On Our Hearts

* a sermon preached at New Hope Lutheran Church on August 20, 2017 *

Since sermons are primarily intended to be heard, you can listen along here.

Texts for the 11th Sunday after Pentecost:
Romans 11:1-2a, 29-32 + Matthew 15:10-28

***************

Please pray with me, church:

Holy God,
Break our hearts this morning.
Break open our hearts and fill them
With your extraordinary love and compassion.
Give us courage to change our hearts where change is needed,
And help us to boldly and persistently come to you in our brokenness.
Amen.

***************

My mom and I will often call each other when either of us is leaving work in the early evenings. Usually that ends up being around 6, which is much later than either of us would say we’d like to be working. But there’s always something to do…
By the way, that also reminds me, call your moms. Or call your kids. Or your dads. Or your step-parents or step-children.
Call your family. They love to hear from you, I promise.
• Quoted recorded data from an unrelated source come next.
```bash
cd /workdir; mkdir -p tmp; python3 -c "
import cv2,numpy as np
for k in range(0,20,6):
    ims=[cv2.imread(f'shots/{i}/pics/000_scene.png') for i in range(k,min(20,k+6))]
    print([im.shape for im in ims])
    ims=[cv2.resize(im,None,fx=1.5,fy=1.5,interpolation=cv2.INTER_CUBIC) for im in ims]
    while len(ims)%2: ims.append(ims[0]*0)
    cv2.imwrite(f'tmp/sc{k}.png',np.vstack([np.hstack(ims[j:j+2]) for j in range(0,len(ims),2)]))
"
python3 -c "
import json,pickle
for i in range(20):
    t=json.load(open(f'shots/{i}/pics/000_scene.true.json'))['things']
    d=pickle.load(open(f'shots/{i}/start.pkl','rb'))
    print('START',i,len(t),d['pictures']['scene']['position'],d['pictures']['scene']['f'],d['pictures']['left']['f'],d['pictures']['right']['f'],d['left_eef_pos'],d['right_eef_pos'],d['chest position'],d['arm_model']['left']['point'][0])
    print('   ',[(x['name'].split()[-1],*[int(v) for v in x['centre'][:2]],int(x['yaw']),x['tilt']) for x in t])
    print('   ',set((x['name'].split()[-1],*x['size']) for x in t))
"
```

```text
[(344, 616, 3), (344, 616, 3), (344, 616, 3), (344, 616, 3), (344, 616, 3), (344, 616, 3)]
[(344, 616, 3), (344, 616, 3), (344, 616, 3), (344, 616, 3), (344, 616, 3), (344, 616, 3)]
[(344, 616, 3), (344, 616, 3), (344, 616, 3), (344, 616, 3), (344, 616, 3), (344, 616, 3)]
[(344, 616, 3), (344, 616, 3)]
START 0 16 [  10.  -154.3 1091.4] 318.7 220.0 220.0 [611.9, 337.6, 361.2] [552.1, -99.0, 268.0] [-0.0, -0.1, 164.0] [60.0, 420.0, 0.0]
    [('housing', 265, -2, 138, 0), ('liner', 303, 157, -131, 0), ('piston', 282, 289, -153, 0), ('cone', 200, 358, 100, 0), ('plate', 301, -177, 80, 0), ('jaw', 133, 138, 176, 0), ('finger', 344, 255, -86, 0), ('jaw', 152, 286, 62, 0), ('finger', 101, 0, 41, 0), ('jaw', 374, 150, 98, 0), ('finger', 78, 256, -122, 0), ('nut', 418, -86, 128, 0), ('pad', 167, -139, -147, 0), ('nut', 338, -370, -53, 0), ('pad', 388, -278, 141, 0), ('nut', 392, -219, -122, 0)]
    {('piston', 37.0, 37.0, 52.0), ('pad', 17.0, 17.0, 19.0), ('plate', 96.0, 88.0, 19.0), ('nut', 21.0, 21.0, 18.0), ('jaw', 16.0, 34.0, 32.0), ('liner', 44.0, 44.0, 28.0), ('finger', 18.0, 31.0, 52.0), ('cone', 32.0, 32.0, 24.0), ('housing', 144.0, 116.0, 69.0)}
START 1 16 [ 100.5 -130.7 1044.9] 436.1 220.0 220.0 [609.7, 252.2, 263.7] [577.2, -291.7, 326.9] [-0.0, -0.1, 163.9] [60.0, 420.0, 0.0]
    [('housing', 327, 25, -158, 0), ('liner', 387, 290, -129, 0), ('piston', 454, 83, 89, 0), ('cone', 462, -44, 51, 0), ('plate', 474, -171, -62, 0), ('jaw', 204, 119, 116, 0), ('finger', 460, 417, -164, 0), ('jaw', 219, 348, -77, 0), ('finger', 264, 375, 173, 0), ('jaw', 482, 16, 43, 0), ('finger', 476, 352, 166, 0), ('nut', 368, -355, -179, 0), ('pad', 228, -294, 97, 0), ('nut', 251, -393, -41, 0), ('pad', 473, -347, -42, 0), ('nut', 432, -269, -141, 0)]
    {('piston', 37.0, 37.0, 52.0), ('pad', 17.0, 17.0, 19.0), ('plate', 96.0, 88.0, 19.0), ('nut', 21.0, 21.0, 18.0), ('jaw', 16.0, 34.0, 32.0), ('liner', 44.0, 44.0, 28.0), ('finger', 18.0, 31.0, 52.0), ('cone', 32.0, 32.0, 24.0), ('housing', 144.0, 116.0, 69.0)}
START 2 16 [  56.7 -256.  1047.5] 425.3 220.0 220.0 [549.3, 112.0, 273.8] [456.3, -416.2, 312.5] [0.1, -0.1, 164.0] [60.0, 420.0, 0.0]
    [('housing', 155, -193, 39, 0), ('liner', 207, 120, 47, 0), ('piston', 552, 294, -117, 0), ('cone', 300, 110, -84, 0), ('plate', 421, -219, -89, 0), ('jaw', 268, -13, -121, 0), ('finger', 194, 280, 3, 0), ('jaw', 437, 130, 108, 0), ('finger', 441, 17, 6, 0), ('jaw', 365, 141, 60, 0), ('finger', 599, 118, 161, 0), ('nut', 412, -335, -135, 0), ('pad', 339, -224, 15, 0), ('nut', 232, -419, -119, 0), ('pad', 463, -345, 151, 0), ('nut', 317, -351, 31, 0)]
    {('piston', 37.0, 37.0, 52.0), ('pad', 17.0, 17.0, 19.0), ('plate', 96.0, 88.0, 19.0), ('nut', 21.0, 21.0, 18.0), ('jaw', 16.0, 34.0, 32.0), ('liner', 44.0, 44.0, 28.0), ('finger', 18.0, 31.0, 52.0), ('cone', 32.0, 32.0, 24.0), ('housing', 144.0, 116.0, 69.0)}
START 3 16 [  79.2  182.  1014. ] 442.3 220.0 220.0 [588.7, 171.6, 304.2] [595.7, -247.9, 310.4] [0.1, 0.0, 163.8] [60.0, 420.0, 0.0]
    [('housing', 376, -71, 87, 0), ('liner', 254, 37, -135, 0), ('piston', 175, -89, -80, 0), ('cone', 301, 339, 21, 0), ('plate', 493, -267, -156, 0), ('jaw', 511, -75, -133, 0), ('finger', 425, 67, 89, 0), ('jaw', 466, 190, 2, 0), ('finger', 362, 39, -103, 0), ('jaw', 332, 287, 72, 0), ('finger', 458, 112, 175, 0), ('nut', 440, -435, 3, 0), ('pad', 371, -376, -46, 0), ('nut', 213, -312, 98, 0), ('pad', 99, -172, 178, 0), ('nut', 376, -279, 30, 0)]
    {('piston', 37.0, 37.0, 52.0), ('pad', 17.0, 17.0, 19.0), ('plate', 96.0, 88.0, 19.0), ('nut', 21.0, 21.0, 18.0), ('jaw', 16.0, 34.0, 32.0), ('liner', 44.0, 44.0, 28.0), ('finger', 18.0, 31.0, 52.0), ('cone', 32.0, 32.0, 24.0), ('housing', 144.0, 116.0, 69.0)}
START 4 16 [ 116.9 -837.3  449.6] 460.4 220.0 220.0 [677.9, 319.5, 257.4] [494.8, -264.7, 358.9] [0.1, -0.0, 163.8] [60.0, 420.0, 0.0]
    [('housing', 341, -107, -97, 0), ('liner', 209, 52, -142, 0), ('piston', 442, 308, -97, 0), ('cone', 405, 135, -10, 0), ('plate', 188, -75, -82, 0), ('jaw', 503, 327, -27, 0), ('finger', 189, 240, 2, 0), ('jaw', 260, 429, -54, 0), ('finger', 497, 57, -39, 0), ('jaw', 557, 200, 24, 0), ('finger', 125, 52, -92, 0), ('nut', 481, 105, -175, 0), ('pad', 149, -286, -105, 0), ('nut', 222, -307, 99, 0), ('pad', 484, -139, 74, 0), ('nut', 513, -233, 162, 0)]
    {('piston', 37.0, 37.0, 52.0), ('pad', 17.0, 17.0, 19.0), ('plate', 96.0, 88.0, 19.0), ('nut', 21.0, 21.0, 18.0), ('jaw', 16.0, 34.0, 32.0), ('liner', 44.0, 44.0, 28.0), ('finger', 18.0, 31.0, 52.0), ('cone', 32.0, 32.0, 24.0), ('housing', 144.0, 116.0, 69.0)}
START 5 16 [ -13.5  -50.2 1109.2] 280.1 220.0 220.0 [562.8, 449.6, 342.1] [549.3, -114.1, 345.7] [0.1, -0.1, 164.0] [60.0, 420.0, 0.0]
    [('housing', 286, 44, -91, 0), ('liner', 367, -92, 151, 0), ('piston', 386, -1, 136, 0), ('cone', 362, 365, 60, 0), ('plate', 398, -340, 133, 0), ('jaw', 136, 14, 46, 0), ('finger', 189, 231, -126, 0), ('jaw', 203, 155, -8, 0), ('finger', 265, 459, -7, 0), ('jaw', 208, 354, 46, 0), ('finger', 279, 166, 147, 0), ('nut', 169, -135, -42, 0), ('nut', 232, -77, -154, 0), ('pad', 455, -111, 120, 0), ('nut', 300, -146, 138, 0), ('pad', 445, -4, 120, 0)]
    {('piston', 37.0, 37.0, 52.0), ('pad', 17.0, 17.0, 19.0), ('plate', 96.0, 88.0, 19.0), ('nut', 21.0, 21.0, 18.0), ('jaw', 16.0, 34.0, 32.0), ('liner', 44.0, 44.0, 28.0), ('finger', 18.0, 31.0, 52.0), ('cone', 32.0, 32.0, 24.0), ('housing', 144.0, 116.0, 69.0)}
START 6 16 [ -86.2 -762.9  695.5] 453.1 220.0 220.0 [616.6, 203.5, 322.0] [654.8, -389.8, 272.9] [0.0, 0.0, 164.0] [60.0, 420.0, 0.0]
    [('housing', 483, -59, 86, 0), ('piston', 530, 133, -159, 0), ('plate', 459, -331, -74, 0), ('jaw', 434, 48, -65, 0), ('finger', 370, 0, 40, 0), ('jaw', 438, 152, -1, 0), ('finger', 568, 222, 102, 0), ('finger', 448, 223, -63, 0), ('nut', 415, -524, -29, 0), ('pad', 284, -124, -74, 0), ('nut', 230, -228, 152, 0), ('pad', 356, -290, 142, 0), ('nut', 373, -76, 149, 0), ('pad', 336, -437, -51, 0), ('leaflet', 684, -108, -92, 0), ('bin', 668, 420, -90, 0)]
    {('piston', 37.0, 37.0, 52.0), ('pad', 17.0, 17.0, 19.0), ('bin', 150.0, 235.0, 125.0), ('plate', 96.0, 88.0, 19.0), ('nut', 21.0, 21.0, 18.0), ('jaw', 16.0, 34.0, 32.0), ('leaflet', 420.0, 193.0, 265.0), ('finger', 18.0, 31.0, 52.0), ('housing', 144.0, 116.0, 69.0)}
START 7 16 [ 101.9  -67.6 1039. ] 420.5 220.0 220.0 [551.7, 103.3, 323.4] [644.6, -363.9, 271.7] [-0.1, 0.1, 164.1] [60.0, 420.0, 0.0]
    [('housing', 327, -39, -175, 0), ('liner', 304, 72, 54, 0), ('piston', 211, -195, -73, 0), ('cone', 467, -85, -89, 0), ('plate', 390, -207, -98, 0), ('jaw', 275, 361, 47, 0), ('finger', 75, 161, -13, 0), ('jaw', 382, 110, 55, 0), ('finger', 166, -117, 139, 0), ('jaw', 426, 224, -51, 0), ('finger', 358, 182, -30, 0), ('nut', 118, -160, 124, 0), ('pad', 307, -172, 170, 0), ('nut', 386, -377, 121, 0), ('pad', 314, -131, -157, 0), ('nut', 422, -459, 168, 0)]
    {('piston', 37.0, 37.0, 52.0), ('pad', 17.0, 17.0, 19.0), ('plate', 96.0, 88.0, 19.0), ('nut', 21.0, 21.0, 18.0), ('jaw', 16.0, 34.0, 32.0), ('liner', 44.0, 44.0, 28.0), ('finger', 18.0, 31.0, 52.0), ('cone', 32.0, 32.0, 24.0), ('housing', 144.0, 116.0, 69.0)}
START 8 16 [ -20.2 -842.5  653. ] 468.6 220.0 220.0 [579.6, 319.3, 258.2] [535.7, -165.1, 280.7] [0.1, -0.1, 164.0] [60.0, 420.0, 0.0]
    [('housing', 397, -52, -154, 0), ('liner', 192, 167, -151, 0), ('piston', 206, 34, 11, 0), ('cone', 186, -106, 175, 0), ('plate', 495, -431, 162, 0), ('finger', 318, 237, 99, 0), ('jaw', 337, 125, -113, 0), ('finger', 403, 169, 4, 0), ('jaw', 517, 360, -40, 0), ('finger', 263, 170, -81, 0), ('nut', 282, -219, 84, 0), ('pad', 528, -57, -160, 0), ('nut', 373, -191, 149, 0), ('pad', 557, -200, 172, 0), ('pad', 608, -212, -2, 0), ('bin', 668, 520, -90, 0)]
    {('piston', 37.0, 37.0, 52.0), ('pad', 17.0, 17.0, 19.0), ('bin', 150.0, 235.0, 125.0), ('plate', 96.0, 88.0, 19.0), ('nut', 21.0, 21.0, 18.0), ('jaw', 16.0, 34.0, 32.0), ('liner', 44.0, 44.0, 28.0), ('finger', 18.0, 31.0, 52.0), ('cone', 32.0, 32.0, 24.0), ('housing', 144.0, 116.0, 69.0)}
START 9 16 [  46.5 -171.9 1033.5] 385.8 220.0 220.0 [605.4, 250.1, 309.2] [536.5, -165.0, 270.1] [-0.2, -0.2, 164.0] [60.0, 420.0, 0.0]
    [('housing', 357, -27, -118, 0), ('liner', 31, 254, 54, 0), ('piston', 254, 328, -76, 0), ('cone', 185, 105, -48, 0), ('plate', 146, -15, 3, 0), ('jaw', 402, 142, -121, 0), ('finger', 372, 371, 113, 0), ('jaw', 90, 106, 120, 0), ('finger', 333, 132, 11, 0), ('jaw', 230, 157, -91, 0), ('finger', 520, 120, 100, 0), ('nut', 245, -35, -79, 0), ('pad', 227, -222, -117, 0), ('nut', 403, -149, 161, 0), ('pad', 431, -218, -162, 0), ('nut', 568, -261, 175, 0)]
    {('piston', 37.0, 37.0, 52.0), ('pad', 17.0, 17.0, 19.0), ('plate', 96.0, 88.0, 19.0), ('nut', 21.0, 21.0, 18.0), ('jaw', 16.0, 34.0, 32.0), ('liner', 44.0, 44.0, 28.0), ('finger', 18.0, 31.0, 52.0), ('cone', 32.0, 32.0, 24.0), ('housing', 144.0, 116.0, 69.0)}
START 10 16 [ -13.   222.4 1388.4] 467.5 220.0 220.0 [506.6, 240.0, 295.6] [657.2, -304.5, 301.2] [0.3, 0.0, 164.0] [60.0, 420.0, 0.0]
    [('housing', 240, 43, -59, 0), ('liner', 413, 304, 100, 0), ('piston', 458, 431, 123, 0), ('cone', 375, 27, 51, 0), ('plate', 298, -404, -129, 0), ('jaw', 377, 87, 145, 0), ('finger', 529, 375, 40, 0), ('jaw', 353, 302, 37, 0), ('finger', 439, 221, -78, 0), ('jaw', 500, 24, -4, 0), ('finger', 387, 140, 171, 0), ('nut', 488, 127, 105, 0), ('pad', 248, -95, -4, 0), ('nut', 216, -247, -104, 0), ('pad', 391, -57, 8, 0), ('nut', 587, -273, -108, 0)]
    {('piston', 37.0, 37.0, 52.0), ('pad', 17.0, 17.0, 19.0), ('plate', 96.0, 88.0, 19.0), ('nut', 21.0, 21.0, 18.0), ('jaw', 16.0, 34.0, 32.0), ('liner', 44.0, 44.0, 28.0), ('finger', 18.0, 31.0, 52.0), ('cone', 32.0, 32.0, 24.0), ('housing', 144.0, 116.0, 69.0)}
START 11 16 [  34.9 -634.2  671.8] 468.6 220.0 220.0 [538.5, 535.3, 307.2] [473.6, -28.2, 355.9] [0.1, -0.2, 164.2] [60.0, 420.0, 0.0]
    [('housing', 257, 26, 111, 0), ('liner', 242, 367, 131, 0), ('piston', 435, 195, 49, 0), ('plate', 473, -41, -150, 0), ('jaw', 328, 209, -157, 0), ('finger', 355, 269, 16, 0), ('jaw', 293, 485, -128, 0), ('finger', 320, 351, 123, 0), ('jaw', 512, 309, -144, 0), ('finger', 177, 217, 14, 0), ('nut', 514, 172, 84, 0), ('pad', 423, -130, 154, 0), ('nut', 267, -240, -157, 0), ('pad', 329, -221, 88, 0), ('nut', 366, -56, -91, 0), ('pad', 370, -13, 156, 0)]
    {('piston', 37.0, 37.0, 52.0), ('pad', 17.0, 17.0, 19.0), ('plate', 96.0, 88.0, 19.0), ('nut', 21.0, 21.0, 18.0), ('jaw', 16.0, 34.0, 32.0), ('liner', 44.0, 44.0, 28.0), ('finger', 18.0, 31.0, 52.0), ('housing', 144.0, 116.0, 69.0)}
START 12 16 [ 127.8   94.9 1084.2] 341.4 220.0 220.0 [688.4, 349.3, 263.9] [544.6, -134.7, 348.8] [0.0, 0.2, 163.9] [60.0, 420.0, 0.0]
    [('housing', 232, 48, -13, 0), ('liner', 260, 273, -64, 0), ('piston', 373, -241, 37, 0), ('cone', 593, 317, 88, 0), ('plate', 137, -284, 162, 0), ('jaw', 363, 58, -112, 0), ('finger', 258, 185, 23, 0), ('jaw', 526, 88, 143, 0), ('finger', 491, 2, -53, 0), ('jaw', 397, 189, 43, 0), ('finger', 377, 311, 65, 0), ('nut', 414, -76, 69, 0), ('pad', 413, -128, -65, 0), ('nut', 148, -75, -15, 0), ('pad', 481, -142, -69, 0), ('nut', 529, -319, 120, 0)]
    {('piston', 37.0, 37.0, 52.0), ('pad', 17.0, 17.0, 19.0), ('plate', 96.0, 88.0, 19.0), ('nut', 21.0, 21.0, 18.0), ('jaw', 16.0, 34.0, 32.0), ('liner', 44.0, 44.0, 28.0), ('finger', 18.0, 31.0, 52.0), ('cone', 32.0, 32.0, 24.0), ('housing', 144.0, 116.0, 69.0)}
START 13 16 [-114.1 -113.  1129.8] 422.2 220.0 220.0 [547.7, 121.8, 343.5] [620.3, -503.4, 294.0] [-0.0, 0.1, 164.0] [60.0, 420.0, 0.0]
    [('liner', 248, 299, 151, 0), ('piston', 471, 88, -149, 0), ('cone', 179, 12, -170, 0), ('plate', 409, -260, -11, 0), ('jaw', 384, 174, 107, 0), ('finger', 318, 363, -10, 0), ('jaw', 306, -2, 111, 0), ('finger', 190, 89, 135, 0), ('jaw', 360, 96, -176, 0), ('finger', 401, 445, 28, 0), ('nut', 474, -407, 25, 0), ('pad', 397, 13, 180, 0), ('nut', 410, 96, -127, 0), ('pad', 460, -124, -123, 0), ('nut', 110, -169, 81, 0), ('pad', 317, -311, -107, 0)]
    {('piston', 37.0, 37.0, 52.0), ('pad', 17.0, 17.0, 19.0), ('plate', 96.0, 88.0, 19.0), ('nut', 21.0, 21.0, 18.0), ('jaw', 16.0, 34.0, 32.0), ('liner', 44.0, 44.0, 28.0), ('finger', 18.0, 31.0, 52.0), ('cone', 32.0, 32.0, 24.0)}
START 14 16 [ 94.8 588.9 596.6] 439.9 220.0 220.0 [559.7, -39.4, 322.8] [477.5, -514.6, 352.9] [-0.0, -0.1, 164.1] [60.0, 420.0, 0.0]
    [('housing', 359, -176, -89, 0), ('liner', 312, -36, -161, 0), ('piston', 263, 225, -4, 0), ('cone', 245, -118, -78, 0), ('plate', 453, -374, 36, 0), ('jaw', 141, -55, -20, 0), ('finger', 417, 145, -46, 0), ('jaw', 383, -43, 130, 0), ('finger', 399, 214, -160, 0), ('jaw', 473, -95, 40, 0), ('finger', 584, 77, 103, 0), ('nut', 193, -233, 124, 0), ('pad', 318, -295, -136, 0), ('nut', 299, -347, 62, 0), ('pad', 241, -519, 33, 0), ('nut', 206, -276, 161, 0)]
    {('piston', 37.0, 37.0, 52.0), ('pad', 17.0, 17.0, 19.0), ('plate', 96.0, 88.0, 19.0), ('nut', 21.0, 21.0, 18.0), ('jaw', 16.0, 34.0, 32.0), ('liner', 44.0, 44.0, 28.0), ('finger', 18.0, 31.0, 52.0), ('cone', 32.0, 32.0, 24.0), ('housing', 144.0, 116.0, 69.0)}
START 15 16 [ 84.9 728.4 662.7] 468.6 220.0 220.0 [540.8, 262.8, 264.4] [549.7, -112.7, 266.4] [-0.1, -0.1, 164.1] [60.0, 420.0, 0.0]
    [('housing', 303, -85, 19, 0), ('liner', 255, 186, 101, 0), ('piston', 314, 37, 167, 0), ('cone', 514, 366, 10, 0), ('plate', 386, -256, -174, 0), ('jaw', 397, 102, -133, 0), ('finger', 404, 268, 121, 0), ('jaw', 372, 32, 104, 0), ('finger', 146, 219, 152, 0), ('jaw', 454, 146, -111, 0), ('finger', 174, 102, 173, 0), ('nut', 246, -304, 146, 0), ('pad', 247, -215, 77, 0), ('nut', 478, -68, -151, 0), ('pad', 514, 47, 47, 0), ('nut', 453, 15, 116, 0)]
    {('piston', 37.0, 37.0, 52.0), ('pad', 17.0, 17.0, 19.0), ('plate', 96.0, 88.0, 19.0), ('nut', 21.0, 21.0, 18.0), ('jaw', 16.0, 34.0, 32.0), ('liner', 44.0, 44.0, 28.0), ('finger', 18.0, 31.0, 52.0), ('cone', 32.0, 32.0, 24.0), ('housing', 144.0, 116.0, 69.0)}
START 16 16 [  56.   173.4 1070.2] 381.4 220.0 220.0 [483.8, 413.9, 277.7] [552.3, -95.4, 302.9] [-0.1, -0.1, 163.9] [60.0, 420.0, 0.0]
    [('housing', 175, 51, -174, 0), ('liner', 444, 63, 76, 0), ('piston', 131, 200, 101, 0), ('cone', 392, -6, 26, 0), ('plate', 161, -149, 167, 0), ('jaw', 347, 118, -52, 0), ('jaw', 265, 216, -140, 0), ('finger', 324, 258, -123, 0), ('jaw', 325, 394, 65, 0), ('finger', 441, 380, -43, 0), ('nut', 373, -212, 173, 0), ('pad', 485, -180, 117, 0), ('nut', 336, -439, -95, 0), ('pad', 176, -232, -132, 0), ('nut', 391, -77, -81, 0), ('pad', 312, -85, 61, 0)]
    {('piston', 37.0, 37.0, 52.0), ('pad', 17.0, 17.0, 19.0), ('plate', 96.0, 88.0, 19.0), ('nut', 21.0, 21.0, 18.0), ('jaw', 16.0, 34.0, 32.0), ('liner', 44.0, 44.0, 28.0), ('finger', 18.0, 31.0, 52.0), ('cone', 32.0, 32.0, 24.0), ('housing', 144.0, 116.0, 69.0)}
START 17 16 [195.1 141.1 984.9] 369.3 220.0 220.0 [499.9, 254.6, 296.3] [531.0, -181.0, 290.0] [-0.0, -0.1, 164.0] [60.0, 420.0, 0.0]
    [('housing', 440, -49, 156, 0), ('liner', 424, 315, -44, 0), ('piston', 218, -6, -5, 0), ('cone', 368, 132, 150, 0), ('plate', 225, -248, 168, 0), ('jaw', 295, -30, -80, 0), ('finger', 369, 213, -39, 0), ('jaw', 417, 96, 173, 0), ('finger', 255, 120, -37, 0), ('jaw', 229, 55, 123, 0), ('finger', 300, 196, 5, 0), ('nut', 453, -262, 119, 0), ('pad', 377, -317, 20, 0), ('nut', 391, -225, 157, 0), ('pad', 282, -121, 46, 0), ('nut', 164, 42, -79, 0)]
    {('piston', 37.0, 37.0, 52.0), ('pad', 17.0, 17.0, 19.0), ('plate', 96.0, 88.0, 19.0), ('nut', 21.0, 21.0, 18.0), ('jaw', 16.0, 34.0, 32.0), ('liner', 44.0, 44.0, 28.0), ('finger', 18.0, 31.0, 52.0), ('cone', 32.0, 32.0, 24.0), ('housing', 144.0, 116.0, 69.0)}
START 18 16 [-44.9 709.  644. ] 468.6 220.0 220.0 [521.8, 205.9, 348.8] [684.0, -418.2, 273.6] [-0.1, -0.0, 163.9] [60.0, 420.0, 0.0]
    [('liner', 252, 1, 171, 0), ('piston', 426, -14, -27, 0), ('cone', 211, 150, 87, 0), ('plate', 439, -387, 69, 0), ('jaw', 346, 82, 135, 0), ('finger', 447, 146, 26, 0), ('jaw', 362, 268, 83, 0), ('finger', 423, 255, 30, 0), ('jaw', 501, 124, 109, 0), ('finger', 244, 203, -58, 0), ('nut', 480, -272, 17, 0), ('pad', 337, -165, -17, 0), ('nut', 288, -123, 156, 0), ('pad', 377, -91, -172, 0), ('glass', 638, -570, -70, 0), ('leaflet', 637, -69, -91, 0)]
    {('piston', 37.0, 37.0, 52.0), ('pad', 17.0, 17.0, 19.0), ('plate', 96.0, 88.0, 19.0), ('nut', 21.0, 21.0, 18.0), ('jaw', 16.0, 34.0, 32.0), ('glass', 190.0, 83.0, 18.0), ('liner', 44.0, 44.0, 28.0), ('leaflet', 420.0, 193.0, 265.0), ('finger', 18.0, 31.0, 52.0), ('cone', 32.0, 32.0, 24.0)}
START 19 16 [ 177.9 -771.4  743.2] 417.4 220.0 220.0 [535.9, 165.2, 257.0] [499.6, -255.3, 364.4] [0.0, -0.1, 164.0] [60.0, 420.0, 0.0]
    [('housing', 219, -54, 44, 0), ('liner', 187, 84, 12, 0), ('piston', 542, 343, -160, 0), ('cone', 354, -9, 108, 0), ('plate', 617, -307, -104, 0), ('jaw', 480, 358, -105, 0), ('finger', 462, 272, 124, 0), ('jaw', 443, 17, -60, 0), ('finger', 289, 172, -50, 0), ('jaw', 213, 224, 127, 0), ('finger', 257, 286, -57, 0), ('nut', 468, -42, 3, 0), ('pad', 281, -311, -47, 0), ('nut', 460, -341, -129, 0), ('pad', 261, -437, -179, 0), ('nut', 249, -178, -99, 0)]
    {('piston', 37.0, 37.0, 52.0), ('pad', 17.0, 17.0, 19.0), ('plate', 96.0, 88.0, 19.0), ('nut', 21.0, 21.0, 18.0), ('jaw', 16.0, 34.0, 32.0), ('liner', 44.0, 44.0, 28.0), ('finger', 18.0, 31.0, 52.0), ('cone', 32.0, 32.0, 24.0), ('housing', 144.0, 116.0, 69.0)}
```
So my mom called me this week after we had been trying to catch each other for a couple of days, and we were having a good conversation about how things were going, what’s the latest family news, stuff like that, and we got to talking about everything happening in Charlottesville, and Barcelona, and our country, and around the world, and then she just…came out with it…
“Chris,” she said…, “what the heck is going on…? What the heck is happening in this country…in this world?”

*Deep breath*
*Sigh…*
“I don’t know, mom. I wish I did…”

Spoiler alert, church…I don’t know.
This is one vexing question that I don’t have a good answer to. I have thoughts and I have responses and ways forward, but I do not know the answer to this question.
As much as I’m not my family’s Pastor, fielding some of the big questions of the universe kind of comes with the gig. And I’m ok with that. I like those sorts of conversations.
But, man, it’s tough to have to be totally honest and say, “You know, I really don’t know about this one.” Especially when what’s behind the question, the things that aren’t said in the question, are feelings of confusion, sadness, uncertainty, and a little bit of hurt.
“Well, I don’t know either,” she says, “but it breaks my heart to see all this stuff.”

 

Mine too, mom. Mine too.

sun heart leaf

I totally get my empathy from my mom, by the way.
It does hurt. It hurts my heart to see and read and hear about these things. I’m certain it hurts your heart, church.
At least, I hope it does. I hope that seeing displays of hatred and violence and bigotry and racism hurt.
It’s tough to hear people say hateful, violent, and ugly things. Things like Nazi slogans, like “Blood and soil” and “Jews will not replace us.”
These are not things one reasonably expects to hear in 2017.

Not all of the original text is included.